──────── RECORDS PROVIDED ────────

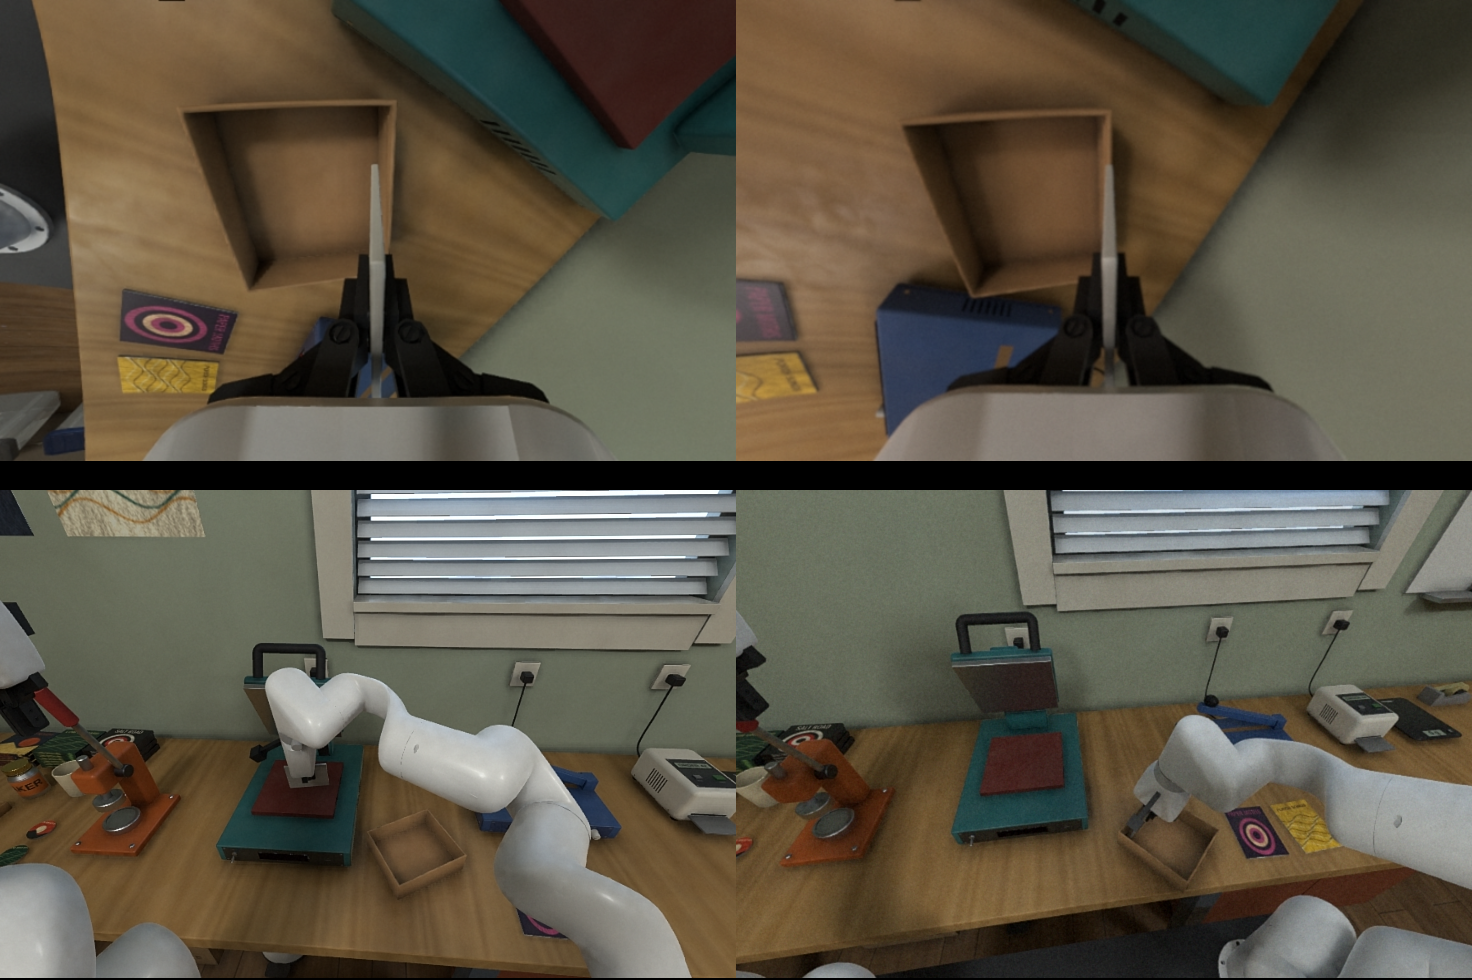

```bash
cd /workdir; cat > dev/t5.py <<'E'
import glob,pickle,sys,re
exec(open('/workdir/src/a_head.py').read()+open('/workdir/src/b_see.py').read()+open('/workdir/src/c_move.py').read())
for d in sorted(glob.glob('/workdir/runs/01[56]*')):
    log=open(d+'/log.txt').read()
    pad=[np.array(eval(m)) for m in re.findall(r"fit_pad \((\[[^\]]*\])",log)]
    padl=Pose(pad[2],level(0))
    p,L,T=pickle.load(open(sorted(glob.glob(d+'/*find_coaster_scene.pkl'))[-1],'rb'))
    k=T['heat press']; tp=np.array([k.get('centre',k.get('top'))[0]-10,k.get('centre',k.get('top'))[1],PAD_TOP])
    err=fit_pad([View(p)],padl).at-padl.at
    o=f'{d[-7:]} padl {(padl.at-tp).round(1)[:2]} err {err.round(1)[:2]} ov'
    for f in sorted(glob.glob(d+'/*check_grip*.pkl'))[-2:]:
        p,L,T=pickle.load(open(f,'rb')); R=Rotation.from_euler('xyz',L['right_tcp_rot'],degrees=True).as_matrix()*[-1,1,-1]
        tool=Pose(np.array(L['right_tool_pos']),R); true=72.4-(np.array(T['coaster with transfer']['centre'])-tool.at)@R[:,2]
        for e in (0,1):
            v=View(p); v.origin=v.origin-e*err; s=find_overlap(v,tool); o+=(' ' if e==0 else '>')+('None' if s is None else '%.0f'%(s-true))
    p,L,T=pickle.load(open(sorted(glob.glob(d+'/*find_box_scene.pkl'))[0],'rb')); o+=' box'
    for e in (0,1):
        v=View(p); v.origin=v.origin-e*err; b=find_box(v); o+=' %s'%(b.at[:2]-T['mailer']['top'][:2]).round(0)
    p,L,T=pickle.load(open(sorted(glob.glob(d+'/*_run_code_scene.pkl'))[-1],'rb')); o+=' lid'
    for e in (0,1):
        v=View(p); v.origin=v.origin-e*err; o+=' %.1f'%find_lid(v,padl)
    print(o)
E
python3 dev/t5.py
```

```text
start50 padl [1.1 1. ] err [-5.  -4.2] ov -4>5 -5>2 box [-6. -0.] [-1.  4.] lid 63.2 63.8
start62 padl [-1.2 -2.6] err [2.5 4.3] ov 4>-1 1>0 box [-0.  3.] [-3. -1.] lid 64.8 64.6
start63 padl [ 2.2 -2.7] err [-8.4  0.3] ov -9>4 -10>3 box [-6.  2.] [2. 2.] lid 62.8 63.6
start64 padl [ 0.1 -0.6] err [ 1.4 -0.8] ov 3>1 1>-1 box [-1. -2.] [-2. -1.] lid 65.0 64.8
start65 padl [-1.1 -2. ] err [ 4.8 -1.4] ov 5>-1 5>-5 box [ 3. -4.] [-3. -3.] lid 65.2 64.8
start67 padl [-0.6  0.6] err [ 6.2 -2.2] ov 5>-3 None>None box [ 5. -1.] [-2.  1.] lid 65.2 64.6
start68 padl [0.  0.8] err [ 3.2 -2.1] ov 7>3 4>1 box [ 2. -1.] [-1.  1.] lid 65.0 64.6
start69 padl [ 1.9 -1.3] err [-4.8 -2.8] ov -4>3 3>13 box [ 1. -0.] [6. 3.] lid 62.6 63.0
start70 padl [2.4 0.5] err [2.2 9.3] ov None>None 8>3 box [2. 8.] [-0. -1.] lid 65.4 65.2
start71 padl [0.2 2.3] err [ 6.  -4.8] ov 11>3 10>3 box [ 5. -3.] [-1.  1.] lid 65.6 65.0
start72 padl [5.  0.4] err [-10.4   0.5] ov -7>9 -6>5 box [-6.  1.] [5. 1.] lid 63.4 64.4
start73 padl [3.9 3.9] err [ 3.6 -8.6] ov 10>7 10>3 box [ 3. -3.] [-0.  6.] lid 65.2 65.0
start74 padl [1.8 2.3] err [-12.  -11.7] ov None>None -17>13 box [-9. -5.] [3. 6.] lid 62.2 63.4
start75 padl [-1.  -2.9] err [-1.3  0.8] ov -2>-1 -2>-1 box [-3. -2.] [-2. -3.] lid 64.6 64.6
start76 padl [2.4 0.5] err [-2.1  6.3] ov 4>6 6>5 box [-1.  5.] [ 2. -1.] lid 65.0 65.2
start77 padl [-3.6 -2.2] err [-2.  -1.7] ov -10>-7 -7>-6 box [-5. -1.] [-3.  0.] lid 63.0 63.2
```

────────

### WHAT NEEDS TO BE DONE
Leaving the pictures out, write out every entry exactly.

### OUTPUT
```bash
cd /workdir; cat > dev/t5.py <<'E'
import glob,pickle,sys,re
exec(open('/workdir/src/a_head.py').read()+open('/workdir/src/b_see.py').read()+open('/workdir/src/c_move.py').read())
for d in sorted(glob.glob('/workdir/runs/01[56]*')):
    log=open(d+'/log.txt').read()
    pad=[np.array(eval(m)) for m in re.findall(r"fit_pad \((\[[^\]]*\])",log)]
    padl=Pose(pad[2],level(0))
    p,L,T=pickle.load(open(sorted(glob.glob(d+'/*find_coaster_scene.pkl'))[-1],'rb'))
    k=T['heat press']; tp=np.array([k.get('centre',k.get('top'))[0]-10,k.get('centre',k.get('top'))[1],PAD_TOP])
    err=fit_pad([View(p)],padl).at-padl.at
    o=f'{d[-7:]} padl {(padl.at-tp).round(1)[:2]} err {err.round(1)[:2]} ov'
    for f in sorted(glob.glob(d+'/*check_grip*.pkl'))[-2:]:
        p,L,T=pickle.load(open(f,'rb')); R=Rotation.from_euler('xyz',L['right_tcp_rot'],degrees=True).as_matrix()*[-1,1,-1]
        tool=Pose(np.array(L['right_tool_pos']),R); true=72.4-(np.array(T['coaster with transfer']['centre'])-tool.at)@R[:,2]
        for e in (0,1):
            v=View(p); v.origin=v.origin-e*err; s=find_overlap(v,tool); o+=(' ' if e==0 else '>')+('None' if s is None else '%.0f'%(s-true))
    p,L,T=pickle.load(open(sorted(glob.glob(d+'/*find_box_scene.pkl'))[0],'rb')); o+=' box'
    for e in (0,1):
        v=View(p); v.origin=v.origin-e*err; b=find_box(v); o+=' %s'%(b.at[:2]-T['mailer']['top'][:2]).round(0)
    p,L,T=pickle.load(open(sorted(glob.glob(d+'/*_run_code_scene.pkl'))[-1],'rb')); o+=' lid'
    for e in (0,1):
        v=View(p); v.origin=v.origin-e*err; o+=' %.1f'%find_lid(v,padl)
    print(o)
E
python3 dev/t5.py
```

```text
start50 padl [1.1 1. ] err [-5.  -4.2] ov -4>5 -5>2 box [-6. -0.] [-1.  4.] lid 63.2 63.8
start62 padl [-1.2 -2.6] err [2.5 4.3] ov 4>-1 1>0 box [-0.  3.] [-3. -1.] lid 64.8 64.6
start63 padl [ 2.2 -2.7] err [-8.4  0.3] ov -9>4 -10>3 box [-6.  2.] [2. 2.] lid 62.8 63.6
start64 padl [ 0.1 -0.6] err [ 1.4 -0.8] ov 3>1 1>-1 box [-1. -2.] [-2. -1.] lid 65.0 64.8
start65 padl [-1.1 -2. ] err [ 4.8 -1.4] ov 5>-1 5>-5 box [ 3. -4.] [-3. -3.] lid 65.2 64.8
start67 padl [-0.6  0.6] err [ 6.2 -2.2] ov 5>-3 None>None box [ 5. -1.] [-2.  1.] lid 65.2 64.6
start68 padl [0.  0.8] err [ 3.2 -2.1] ov 7>3 4>1 box [ 2. -1.] [-1.  1.] lid 65.0 64.6
start69 padl [ 1.9 -1.3] err [-4.8 -2.8] ov -4>3 3>13 box [ 1. -0.] [6. 3.] lid 62.6 63.0
start70 padl [2.4 0.5] err [2.2 9.3] ov None>None 8>3 box [2. 8.] [-0. -1.] lid 65.4 65.2
start71 padl [0.2 2.3] err [ 6.  -4.8] ov 11>3 10>3 box [ 5. -3.] [-1.  1.] lid 65.6 65.0
start72 padl [5.  0.4] err [-10.4   0.5] ov -7>9 -6>5 box [-6.  1.] [5. 1.] lid 63.4 64.4
start73 padl [3.9 3.9] err [ 3.6 -8.6] ov 10>7 10>3 box [ 3. -3.] [-0.  6.] lid 65.2 65.0
start74 padl [1.8 2.3] err [-12.  -11.7] ov None>None -17>13 box [-9. -5.] [3. 6.] lid 62.2 63.4
start75 padl [-1.  -2.9] err [-1.3  0.8] ov -2>-1 -2>-1 box [-3. -2.] [-2. -3.] lid 64.6 64.6
start76 padl [2.4 0.5] err [-2.1  6.3] ov 4>6 6>5 box [-1.  5.] [ 2. -1.] lid 65.0 65.2
start77 padl [-3.6 -2.2] err [-2.  -1.7] ov -10>-7 -7>-6 box [-5. -1.] [-3.  0.] lid 63.0 63.2
```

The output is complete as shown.